In very real ways, we talk about different whilst reinforcing monoculturalism, through unwritten rules and expectations.
To talk about difference is easy, but to understand our social structures is to realise that they are built on similarity – and our ‘answer’ may not be to change that, but rather to connect it up differently. To recognise that Organisations are always going to be tribal structures, but can also be interconnected and meta-tribal ones, if we weave the culture that makes it so.
The remarkable thing to me is not the complexity of our selves and systems, but rather the apparent ease with which we typically navigate it. Most of us are perfectly able to make tough decisions at work – decisions that may not allow us to be ‘fair’ to everyone (because we never can be fair to everyone), or to be ‘right’ (because there is no universal scale of ‘right and wrong’, only contextual and subjective ones).
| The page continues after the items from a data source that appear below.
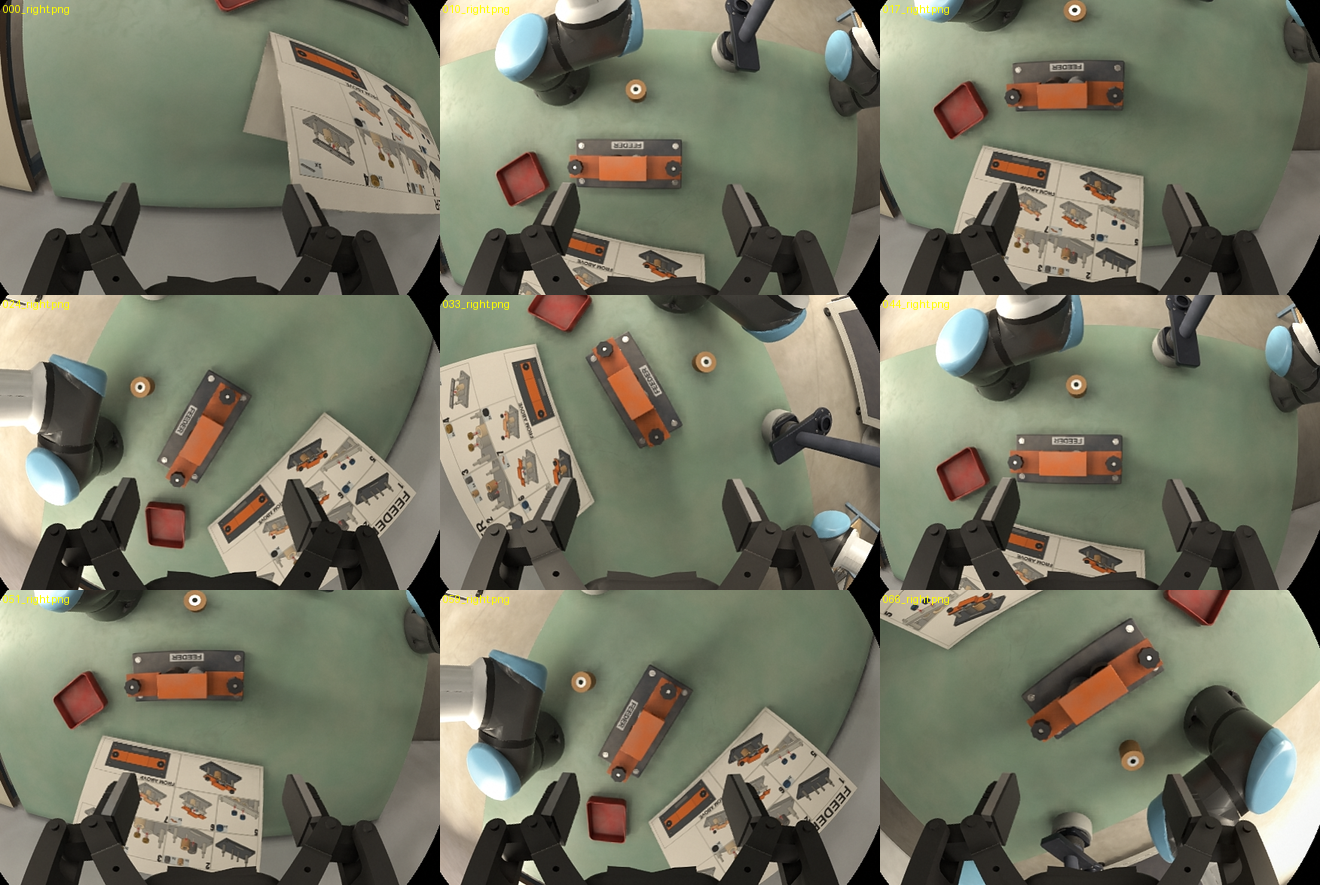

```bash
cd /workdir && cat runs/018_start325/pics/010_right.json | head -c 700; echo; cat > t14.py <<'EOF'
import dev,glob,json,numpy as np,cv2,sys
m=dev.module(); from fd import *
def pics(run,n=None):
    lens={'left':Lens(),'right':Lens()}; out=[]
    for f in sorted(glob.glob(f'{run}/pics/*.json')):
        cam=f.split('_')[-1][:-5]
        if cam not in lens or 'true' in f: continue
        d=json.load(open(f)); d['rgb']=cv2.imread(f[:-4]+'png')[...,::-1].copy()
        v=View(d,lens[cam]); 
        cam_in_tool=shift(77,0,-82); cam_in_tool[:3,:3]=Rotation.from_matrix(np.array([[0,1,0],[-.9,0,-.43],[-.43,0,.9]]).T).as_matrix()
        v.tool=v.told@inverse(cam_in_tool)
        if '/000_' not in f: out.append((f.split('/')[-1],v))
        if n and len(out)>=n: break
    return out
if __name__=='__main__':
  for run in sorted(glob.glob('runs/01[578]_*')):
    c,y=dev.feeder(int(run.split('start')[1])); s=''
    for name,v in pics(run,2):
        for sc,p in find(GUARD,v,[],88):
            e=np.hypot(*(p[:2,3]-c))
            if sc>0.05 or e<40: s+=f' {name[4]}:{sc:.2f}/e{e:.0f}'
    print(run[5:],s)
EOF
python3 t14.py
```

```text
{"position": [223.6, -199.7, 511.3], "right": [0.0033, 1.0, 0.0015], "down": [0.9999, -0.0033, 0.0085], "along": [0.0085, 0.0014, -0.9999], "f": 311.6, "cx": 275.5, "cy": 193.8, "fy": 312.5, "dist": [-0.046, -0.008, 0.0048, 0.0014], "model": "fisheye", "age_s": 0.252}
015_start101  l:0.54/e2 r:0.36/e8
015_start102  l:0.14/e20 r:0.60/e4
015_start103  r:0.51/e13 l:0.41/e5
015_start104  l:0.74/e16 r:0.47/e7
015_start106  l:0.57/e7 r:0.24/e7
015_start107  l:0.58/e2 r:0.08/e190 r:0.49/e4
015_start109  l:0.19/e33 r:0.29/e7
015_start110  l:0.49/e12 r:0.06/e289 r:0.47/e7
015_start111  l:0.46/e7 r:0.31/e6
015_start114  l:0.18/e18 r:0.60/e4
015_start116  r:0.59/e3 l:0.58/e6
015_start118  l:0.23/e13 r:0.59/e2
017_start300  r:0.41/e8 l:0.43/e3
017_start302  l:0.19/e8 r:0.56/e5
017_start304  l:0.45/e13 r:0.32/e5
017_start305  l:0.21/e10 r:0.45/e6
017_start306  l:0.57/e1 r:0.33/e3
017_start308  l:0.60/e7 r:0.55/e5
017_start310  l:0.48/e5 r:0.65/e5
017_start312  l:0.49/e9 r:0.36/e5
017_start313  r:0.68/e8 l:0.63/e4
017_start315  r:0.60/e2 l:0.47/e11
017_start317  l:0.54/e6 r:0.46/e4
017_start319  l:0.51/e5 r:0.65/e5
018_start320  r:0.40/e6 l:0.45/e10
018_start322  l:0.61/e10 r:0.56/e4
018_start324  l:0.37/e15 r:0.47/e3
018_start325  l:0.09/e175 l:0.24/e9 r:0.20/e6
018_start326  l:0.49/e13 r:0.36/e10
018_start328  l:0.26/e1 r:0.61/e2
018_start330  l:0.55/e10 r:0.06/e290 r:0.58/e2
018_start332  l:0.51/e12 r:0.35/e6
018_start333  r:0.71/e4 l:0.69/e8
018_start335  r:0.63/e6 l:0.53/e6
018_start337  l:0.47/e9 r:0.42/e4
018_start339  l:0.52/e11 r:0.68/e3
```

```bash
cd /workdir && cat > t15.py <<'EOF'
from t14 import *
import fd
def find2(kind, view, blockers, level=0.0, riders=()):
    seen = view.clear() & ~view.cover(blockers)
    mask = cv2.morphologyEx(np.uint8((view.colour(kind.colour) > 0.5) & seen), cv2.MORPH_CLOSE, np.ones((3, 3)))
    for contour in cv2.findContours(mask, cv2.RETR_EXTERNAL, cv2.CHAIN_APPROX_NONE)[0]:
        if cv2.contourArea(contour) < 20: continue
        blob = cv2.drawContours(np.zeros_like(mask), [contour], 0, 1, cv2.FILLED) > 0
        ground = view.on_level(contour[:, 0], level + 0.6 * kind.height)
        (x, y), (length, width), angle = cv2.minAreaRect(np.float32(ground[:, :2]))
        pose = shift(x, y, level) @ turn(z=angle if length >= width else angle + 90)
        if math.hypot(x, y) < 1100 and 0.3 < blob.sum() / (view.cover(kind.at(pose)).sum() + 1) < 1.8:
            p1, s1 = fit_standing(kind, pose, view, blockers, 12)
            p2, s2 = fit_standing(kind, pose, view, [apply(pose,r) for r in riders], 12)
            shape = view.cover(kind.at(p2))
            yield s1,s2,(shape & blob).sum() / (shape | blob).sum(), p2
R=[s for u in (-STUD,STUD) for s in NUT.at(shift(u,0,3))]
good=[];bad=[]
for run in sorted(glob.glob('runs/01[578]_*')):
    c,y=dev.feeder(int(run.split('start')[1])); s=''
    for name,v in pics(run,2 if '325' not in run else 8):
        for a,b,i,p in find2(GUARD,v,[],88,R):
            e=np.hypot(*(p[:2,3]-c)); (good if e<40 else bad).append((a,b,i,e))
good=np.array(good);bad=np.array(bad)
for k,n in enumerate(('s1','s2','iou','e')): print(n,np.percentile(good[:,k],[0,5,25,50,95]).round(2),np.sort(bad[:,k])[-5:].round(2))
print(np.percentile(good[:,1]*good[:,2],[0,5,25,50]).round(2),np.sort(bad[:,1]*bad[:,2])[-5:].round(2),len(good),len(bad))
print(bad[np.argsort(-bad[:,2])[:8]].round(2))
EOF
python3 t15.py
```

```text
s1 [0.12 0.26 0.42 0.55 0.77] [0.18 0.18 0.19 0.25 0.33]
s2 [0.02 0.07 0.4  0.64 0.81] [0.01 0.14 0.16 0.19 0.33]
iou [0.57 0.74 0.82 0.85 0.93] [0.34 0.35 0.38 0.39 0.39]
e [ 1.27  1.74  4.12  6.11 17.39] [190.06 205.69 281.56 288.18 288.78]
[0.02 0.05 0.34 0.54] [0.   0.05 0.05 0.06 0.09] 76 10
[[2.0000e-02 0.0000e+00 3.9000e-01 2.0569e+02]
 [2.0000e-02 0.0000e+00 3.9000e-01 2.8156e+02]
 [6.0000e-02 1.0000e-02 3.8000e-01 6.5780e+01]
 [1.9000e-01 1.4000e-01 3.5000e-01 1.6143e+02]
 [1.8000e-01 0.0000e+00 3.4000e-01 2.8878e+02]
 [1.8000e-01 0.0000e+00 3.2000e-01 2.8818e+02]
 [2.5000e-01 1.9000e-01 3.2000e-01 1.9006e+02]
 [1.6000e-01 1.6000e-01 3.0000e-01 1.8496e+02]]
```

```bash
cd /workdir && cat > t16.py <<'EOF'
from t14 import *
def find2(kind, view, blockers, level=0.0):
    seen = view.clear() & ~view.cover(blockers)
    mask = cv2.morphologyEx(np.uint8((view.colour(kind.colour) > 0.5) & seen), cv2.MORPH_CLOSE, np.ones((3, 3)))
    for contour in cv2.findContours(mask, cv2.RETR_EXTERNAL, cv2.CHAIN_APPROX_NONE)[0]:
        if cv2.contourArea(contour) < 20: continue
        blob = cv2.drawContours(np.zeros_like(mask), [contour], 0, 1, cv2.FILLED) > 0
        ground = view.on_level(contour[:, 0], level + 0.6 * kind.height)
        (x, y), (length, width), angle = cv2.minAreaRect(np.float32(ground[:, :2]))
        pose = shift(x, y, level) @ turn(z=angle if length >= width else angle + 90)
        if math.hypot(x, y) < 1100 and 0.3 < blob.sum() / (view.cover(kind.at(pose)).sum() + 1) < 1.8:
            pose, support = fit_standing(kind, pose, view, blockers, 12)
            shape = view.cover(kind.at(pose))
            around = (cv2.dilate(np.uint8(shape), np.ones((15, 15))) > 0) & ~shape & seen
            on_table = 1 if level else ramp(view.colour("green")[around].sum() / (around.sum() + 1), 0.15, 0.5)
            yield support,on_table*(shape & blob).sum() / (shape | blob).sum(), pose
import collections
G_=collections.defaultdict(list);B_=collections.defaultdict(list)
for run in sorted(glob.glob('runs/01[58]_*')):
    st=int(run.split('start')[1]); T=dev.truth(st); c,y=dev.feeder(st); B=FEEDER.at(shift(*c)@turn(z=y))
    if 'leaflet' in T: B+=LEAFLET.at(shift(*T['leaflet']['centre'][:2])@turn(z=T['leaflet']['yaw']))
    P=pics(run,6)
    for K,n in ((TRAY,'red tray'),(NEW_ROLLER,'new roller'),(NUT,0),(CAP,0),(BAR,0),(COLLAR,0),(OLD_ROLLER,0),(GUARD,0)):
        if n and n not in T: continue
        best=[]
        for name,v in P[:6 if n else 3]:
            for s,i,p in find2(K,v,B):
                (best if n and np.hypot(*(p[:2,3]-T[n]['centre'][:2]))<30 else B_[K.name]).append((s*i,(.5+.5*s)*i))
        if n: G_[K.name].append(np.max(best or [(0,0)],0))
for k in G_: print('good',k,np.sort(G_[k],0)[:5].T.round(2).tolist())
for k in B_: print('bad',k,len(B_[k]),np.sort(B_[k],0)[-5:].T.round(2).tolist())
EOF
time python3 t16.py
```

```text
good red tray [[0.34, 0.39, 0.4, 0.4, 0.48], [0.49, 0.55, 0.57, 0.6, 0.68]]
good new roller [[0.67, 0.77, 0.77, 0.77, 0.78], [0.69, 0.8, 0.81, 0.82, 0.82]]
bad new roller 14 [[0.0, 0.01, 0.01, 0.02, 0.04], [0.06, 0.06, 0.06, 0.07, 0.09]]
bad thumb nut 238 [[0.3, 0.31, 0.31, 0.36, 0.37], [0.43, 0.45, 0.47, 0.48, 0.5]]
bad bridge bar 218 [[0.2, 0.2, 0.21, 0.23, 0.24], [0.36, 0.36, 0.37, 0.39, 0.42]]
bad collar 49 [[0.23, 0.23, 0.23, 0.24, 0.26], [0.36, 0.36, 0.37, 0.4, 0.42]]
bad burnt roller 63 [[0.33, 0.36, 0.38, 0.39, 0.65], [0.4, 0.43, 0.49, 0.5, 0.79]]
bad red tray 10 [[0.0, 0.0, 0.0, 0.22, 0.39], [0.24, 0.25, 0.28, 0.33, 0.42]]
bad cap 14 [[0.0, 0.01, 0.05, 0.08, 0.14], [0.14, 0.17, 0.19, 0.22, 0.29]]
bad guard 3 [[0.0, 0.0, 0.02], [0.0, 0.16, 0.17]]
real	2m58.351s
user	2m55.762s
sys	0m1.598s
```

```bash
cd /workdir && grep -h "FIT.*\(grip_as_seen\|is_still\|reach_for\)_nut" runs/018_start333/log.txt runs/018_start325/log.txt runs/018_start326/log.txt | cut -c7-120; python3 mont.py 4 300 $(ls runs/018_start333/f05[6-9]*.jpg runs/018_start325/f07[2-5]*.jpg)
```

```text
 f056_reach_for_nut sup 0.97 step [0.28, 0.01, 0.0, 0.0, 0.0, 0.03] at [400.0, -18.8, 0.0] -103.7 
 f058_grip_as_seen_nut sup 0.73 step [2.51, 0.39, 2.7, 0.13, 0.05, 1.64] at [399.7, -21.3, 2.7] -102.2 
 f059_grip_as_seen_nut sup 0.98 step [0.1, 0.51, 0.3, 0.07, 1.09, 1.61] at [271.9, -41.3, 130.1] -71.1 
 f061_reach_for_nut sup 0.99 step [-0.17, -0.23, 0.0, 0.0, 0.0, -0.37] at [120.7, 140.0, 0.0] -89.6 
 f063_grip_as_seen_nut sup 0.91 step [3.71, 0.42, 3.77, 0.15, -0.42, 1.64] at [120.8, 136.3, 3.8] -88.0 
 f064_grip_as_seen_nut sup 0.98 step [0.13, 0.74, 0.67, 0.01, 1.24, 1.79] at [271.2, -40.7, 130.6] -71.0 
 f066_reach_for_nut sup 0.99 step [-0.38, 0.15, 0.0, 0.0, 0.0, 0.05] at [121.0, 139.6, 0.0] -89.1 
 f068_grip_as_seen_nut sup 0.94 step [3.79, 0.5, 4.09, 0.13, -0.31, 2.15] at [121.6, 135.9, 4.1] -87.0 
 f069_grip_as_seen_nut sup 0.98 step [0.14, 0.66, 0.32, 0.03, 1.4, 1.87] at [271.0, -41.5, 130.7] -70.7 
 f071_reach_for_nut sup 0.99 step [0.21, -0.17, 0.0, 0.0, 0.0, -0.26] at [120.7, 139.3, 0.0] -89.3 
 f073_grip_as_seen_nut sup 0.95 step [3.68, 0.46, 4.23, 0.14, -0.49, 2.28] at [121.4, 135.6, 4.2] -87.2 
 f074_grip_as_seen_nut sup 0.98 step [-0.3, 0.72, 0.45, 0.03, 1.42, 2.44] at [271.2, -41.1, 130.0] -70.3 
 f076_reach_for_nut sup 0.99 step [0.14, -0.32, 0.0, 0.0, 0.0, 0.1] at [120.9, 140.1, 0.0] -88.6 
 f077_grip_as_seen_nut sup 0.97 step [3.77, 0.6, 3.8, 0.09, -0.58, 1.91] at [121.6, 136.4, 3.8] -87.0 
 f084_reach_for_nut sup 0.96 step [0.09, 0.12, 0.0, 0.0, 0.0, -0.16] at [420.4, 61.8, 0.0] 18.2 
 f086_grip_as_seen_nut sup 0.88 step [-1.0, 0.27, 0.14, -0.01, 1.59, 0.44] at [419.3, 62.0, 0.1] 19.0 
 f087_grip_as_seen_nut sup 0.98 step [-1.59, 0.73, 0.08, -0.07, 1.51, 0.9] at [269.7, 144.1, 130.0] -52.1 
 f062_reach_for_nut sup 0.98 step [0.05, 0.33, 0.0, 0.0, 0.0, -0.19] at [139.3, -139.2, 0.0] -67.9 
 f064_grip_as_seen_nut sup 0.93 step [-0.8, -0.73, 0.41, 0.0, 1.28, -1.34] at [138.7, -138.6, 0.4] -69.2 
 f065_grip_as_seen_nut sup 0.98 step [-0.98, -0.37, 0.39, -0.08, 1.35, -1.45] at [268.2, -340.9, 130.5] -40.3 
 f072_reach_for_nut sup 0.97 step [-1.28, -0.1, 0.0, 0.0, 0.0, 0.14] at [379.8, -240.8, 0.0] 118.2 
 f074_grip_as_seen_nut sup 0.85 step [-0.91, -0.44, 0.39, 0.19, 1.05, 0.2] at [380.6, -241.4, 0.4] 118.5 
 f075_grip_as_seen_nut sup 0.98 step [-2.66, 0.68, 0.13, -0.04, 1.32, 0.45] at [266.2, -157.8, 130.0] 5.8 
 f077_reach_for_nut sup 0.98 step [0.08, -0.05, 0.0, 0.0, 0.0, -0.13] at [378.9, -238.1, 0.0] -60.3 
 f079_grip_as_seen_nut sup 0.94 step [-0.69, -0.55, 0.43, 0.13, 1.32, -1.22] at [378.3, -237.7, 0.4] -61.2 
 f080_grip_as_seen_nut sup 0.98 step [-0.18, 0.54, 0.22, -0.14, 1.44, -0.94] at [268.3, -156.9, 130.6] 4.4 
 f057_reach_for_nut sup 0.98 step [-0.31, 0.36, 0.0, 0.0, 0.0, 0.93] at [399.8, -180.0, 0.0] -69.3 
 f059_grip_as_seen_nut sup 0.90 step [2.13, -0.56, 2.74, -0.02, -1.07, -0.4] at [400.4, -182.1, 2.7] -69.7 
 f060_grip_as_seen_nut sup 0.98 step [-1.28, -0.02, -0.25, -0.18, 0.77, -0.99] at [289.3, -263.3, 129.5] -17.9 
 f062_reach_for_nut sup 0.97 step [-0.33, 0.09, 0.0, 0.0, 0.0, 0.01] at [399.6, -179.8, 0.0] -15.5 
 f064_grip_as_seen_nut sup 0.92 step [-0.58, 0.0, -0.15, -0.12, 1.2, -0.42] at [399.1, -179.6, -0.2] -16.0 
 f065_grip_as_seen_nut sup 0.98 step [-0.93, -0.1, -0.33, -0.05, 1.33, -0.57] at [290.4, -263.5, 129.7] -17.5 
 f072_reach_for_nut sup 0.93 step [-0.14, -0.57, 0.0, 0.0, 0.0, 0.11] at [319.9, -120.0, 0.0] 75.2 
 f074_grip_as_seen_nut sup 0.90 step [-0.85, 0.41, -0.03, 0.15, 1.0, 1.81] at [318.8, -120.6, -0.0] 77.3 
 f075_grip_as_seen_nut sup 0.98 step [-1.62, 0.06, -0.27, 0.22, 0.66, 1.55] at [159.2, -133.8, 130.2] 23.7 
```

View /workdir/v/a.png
We are also able to be silly, funny, and hopeless at home.
And we never sit down to reconcile these varied ‘selves’. Most of the time we sit quite happily within diverse systems, and transition with ease, only occasionally getting caught out wearing our pyjamas on a Teams call.
We are gloriously unreconciled, inherently tribal, and tend to view ourselves as the perfect version of our ‘self’.
Social Leadership is to lead at the intersection of systems, not simply to excel within one of them. It is to understand how the self moves, and at what cost, and to consider not only the ways we are successful in the light, but how our impact may fall in the shadows. Indeed, to consider how our very actions, our very ‘self’, may cast a shadow.
To understand this we must understand how systems operate at the level of power and story, as well as structure and system. Not to unify them, but to make small changes, to act mindfully, to be unreconciled, but aware.
This is early stage #WorkingOutLoud on the Unreconciled Self and the notion of Culture Weaving. Themes i will explore further next year.